Sebelumnya, Menteri Lingkungan Hidup Hanif Faisol Nurafiq secara terbuka menyebut aktivitas pertambangan sebagai salah satu faktor utama penyebab banjir besar di Kalimantan Selatan. Pernyataan itu disampaikan saat ia meninjau langsung lokasi banjir pada Selasa (30/12/2025). Hanif menyebut sejumlah korporasi tambang, termasuk PT Adaro dan PT Antang Gunung Meratus (AGM), masuk dalam daftar perusahaan yang diduga kuat melanggar izin lingkungan.

“Data sementara ada sekitar 50-an korporasi, termasuk perusahaan skala besar seperti Adaro dan AGM, yang terbukti melakukan pelanggaran,” ujarnya.

Kementerian Lingkungan Hidup, lanjut Hanif, telah mengantongi bukti berupa data pencitraan satelit yang menunjukkan pembukaan lahan di luar batas izin. Secara keseluruhan, terdapat 182 perusahaan yang masuk radar audit karena dugaan deforestasi berlebihan. Audit difokuskan pada empat daerah tangkapan air yang membentang dari Kabupaten Balangan hingga Kabupaten Banjar.

Di sisi lain, Gubernur Kalimantan Selatan H. Muhidin menyatakan banjir di Kabupaten Balangan tidak disebabkan oleh kerusakan hutan akibat aktivitas pertambangan batu bara.
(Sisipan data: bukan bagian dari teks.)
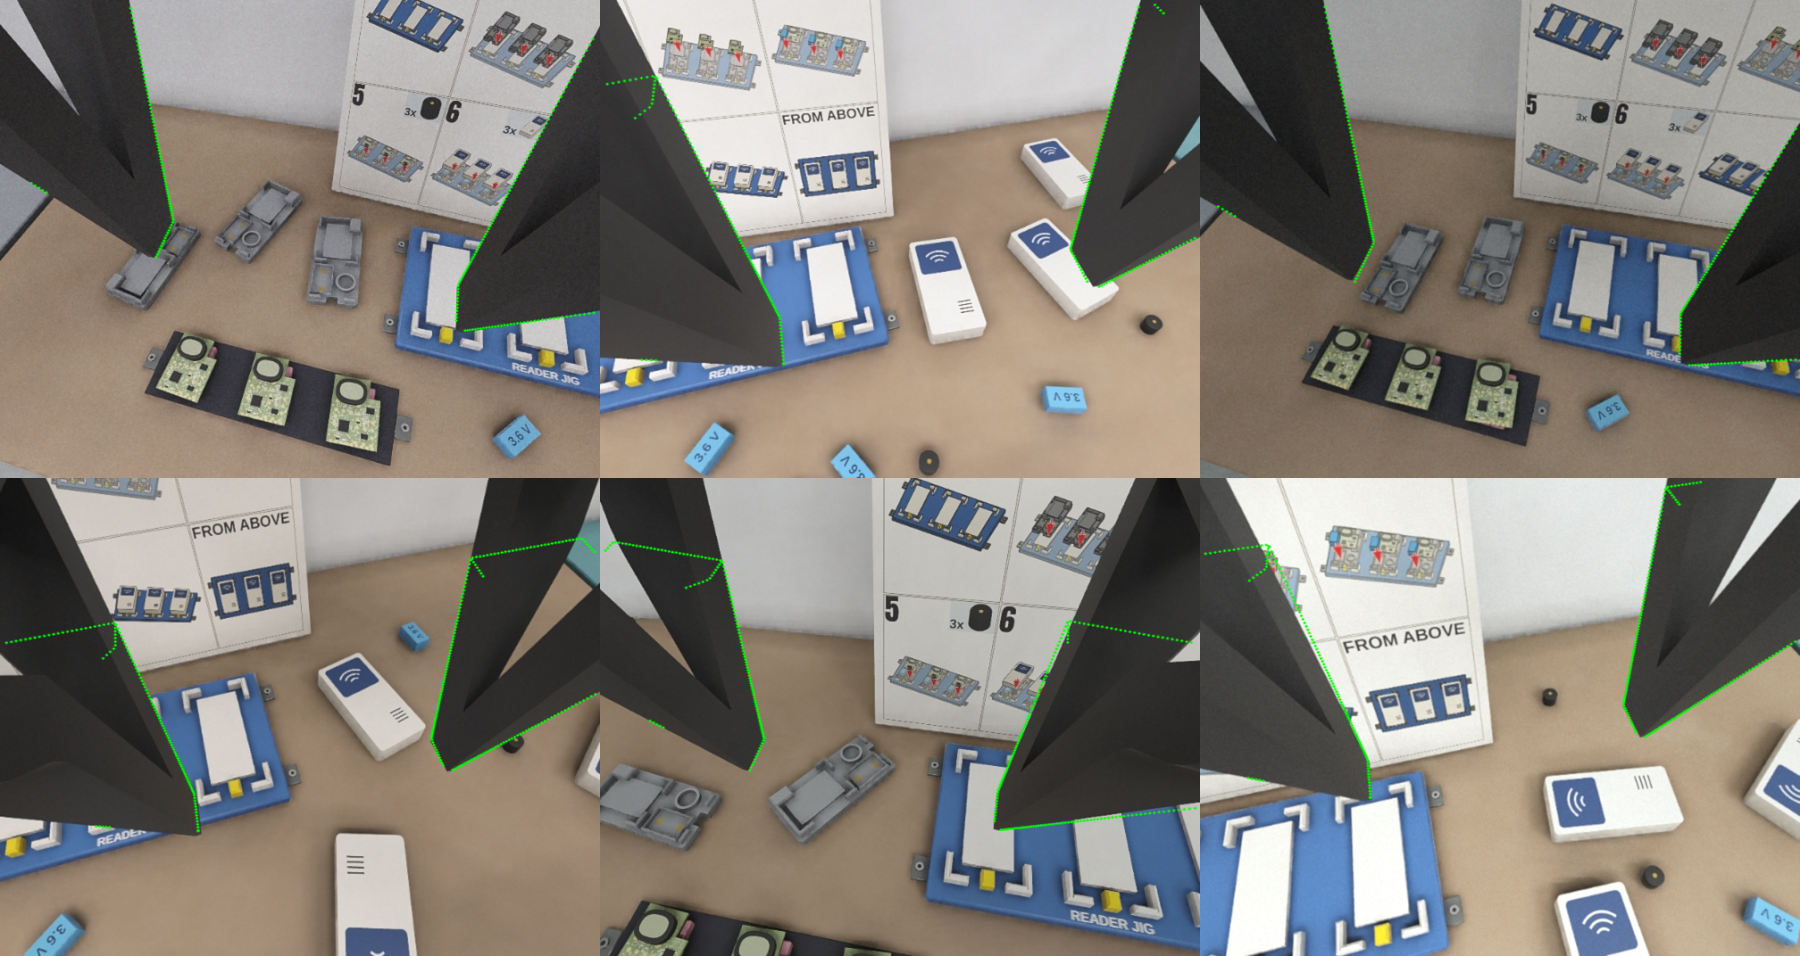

Ia menilai peristiwa tersebut bukan banjir bandang, melainkan luapan air sungai akibat curah hujan tinggi dan cuaca ekstrem.

“Di Balangan itu bukan banjir bandang. Itu hanya karena air hujan, yang meluap,” ujar Muhidin. Gubernur berlatar pengusaha tambang ini juga menegaskan tidak menemukan indikasi kerusakan lingkungan akibat tambang maupun pembalakan kayu di wilayah terdampak.